SultengTerkini.Com, PALU- Puluhan driver Grab Palu mengeluhkan kebijakan manajemen Grab yang menurunkan dana insentif para driver.

Keluhan itu pun tersampaikan saat mendatangi kantor Grab Palu di Jalan Sam Ratulangi, Kota Palu, Senin (8/7/2019).

Pembina Komunitas Patriot Mitra Grab Palu, Rudy mengatakan, kebijakan pihak manajemen Grab Palu sudah diluar batas kewajaran.

Pasalnya, tingginya beban pengantaran tidak sesuai dengan insentif yang didapatkan para driver.

“Bayangkan, sudah tinggi beban kerja, insentif makin menurun. Tidak pikirkah bagaimana kami berjuang mengantar penumpang,” katanya saat berdialog dengan Penanggung Jawab Grab Palu.

Dampak dari kebijakan itu, 750 anggota Grab di Palu mengalami penurunan pendapatan hingga 60 persen setiap harinya. Bahkan pendapatan per bulan juga ikut turun drastis.

Menurut Rudy, kebijakan sebelumnya setiap driver dapat menerima pemasukan dari insentif Rp 3.000 sampai Rp 4.000 setiap harinya untuk sekali pengantaran.

Sedangkan dalam aturan baru, insentif per orang hanya mencapai Rp 1.250 setiap satu kali pengantaran.

“Pengaturan seperti ini, kami tidak pernah dilibatkan. Seakan-akan dipasang sebagai tameng untuk setiap masalah dilapangan,” jelasnya.

Penurunan pendapatan dari insentif per hari berdampak pada pendapatan per bulannya. Menurut Rudi, pendapatan sebulan khusus insentif sendiri sebelumnya mencapai Rp 2.550.000.

Namun sekarang menurun hanya Rp 600 ribu sampai Rp 800 ribu.

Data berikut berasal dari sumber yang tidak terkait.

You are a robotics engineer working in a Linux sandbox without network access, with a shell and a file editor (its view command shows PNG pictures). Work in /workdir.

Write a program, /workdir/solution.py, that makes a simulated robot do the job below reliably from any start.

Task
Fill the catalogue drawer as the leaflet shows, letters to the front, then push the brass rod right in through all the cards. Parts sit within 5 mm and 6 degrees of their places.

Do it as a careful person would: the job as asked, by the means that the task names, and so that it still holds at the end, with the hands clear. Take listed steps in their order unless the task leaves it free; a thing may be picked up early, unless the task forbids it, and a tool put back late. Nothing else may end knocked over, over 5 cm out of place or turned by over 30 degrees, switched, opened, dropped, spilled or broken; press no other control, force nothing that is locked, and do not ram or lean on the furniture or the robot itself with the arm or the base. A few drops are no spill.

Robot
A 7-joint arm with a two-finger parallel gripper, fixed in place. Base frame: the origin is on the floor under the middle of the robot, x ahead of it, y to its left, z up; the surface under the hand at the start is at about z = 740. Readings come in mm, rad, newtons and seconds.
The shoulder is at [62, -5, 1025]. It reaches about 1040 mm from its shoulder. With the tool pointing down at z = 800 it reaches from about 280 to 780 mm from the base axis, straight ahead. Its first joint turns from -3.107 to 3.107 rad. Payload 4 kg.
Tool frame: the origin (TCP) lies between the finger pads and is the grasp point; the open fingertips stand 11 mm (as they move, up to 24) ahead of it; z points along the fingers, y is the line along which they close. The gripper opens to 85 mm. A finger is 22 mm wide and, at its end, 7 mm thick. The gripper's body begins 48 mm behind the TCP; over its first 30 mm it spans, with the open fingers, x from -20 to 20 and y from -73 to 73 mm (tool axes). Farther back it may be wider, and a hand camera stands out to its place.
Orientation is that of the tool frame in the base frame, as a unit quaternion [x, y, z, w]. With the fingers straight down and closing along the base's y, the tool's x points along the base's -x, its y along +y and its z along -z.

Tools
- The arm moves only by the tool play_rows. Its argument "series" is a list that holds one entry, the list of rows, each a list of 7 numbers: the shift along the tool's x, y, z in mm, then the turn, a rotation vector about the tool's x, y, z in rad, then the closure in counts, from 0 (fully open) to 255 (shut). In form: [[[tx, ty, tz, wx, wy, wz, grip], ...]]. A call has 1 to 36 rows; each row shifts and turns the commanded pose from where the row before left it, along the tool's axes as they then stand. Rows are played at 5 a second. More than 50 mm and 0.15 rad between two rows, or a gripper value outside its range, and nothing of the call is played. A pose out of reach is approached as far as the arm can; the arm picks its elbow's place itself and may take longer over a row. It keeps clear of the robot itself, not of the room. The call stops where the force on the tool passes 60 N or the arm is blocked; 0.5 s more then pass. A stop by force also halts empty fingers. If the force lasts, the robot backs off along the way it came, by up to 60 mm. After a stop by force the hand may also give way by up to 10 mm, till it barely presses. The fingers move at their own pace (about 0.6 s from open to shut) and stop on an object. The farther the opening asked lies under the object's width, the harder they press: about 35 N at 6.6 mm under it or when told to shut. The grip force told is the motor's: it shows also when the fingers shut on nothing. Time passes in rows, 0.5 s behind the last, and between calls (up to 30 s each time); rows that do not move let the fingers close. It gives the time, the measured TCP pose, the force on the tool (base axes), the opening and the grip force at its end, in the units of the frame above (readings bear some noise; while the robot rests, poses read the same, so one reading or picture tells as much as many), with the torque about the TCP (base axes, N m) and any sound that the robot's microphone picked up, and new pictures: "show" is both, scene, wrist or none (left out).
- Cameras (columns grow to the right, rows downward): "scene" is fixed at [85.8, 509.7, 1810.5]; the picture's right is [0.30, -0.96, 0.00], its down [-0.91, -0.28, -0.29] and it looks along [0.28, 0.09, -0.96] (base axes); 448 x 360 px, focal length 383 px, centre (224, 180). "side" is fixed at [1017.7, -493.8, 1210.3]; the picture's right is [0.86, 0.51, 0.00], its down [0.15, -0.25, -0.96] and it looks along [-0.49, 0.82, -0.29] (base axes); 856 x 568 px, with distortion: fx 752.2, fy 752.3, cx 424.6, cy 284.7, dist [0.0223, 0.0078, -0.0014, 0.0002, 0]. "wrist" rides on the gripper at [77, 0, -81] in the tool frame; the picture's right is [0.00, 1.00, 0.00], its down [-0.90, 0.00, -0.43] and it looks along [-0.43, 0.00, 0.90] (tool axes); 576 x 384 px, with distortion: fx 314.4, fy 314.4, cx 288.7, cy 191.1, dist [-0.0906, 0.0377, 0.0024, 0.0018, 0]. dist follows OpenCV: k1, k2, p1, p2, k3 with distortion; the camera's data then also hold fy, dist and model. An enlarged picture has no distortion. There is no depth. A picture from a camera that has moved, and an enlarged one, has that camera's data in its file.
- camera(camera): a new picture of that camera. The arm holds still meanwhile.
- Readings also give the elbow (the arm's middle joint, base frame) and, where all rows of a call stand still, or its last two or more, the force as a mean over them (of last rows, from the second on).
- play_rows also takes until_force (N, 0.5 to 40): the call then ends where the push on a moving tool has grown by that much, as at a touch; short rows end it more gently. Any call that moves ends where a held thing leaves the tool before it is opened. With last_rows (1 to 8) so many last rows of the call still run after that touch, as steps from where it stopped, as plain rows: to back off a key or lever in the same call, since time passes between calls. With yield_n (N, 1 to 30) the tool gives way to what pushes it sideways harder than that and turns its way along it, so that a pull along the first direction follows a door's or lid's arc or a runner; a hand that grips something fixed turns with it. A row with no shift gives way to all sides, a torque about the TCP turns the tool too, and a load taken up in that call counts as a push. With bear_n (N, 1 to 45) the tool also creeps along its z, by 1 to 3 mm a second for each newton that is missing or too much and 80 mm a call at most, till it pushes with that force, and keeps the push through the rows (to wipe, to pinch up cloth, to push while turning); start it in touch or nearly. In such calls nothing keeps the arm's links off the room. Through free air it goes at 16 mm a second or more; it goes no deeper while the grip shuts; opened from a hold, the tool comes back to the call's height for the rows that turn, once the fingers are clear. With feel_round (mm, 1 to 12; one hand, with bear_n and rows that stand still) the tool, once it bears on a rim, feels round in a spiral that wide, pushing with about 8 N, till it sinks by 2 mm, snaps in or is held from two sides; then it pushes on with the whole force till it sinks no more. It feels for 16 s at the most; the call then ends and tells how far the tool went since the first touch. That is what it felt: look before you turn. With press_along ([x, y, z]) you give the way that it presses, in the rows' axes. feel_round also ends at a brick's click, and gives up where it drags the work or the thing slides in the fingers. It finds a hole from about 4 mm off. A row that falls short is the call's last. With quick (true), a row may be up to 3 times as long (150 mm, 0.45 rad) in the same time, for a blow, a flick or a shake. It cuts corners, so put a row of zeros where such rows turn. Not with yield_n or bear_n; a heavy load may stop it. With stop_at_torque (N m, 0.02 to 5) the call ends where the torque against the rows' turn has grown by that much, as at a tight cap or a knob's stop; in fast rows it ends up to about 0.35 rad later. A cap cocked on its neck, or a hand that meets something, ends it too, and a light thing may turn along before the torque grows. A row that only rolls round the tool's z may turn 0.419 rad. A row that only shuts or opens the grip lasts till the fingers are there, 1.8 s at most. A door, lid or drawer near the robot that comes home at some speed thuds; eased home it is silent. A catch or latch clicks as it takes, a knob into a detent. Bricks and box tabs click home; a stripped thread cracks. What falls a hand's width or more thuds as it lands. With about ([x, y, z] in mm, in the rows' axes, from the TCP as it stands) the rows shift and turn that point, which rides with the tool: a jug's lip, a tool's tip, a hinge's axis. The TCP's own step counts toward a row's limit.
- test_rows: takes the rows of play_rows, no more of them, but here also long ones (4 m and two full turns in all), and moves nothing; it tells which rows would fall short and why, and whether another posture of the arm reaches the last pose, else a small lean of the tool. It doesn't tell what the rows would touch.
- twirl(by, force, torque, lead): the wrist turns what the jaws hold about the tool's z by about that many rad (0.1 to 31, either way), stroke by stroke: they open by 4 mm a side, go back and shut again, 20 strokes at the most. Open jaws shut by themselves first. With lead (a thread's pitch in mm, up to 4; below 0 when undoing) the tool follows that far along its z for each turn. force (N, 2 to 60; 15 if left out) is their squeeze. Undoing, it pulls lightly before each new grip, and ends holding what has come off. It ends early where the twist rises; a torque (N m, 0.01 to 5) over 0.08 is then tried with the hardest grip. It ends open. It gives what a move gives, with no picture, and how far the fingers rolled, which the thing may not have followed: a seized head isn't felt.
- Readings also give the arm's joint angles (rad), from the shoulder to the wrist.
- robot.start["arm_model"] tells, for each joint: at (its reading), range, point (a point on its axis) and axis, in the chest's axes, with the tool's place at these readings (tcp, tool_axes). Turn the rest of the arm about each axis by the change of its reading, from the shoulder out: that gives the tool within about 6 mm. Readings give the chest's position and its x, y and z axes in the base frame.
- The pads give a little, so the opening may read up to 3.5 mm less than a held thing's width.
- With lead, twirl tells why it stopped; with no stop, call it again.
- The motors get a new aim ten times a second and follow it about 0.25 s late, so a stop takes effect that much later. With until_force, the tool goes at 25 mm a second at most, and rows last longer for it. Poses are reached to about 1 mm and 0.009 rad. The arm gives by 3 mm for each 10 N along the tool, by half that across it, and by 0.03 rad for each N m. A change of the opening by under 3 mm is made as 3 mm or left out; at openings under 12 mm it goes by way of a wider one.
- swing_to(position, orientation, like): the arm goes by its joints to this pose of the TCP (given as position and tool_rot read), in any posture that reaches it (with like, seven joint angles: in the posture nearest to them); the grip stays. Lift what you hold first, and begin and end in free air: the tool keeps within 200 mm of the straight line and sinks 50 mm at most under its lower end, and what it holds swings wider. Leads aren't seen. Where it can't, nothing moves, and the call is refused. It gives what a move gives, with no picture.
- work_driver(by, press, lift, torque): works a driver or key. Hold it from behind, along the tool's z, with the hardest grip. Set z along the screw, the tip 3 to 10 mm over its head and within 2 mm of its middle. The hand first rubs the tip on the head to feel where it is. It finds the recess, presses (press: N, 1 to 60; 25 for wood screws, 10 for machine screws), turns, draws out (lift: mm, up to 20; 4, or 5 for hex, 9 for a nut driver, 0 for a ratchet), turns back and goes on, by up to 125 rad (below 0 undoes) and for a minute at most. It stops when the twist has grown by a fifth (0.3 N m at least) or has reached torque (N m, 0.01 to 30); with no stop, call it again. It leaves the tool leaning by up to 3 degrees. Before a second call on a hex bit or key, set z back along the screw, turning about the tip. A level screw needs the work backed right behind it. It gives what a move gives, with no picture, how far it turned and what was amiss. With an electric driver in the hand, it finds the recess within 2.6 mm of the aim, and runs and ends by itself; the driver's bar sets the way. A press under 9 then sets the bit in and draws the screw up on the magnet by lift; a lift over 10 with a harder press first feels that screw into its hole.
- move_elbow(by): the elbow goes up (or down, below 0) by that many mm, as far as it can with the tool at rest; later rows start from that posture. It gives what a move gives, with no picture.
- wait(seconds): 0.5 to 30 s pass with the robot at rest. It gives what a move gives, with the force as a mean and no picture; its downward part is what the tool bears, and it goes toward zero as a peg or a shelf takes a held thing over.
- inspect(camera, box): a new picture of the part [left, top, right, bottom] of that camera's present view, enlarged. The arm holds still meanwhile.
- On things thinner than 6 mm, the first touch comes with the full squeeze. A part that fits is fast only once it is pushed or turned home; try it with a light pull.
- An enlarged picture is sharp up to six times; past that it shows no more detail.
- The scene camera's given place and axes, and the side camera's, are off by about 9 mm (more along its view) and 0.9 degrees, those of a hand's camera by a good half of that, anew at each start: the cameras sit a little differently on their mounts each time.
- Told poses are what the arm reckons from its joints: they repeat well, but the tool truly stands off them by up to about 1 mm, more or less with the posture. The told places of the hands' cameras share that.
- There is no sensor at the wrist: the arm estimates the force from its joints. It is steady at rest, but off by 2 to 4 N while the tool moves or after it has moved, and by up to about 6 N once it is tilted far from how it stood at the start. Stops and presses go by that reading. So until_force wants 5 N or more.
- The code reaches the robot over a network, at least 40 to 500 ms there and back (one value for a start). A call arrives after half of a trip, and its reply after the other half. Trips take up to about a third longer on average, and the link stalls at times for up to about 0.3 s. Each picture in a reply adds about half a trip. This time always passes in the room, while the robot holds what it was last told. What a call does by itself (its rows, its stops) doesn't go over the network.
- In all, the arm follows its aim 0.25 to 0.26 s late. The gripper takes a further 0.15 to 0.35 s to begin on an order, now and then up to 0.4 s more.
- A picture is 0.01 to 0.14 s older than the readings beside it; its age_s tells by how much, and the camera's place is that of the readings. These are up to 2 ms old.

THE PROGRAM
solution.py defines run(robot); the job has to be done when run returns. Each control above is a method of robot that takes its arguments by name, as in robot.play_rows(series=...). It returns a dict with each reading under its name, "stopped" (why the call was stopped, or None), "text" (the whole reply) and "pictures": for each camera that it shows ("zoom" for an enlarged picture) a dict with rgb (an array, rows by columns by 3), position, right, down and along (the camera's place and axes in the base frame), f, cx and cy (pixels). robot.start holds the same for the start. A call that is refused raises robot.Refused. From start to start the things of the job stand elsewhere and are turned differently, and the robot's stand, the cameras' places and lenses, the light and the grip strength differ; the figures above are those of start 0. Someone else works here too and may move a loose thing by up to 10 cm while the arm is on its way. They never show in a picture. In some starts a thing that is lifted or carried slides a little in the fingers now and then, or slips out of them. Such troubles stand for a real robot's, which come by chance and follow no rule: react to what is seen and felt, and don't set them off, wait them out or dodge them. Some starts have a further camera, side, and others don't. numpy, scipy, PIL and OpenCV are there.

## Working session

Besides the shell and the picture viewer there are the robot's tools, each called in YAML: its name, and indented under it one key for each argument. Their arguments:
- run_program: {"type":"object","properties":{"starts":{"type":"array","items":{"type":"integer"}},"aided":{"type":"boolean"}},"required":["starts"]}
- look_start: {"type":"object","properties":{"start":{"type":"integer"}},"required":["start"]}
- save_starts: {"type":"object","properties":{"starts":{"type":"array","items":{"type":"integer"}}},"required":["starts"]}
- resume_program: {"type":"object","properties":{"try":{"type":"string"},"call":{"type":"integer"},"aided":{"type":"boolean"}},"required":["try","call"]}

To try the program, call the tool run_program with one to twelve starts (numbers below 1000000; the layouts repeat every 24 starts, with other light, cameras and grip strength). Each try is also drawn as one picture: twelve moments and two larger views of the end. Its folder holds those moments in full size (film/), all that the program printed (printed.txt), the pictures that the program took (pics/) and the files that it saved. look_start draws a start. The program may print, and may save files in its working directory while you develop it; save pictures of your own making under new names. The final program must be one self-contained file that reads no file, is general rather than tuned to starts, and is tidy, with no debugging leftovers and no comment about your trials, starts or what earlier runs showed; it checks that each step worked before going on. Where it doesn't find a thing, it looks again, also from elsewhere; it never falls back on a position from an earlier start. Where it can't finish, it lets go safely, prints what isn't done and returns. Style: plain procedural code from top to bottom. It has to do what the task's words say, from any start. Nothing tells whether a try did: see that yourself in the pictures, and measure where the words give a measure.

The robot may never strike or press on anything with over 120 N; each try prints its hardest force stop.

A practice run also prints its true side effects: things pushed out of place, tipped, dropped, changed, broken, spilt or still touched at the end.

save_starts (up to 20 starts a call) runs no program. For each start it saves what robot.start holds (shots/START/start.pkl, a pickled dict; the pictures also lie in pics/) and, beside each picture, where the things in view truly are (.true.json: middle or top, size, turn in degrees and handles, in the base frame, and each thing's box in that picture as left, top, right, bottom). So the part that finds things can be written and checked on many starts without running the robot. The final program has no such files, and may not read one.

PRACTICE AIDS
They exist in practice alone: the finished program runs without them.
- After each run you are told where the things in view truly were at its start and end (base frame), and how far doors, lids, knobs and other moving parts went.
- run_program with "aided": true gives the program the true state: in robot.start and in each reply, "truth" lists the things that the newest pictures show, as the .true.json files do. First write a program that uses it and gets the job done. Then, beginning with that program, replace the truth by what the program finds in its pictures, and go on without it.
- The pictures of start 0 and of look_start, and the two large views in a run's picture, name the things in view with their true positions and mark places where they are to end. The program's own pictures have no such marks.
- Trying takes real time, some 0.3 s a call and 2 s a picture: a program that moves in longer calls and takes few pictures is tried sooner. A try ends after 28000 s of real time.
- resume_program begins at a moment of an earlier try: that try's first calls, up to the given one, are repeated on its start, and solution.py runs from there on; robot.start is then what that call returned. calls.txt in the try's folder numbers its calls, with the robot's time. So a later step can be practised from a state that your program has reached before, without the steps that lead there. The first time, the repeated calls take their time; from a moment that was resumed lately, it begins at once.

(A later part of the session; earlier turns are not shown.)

Bahkan, beban pengantaran dari 22 menjadi 27 dinilai tidak sesuai dengan insentif yang diberikan. Mestinya semakin tinggi beban pengantaran menyesuaikan dengan insentif yang didapatkan.

“Setiap kami menanyakan kenapa, selalu alasannya kebijakan Grab Pusat. Kami tidak pernah dikonsultasikan soal ini,” katanya.

Sementara itu, Penanggung Jawab Grab Palu, Ismail C Hakim meluruskan kebijakan penurunan insentif tersebut merupakan kebijakan Grab Pusat di Jakarta.

Sementara Grab Palu tak mampu berbuat banyak.

“Kalau memang para mitra mau mengganti manajemen Grab Palu, silahkan mengajukan surat ke Grab Pusat. Yang pasti kami tidak bisa berbuat banyak soal turunnya insentif driver,’ tegasnya. MAD

Silakan komentar disini...
loading...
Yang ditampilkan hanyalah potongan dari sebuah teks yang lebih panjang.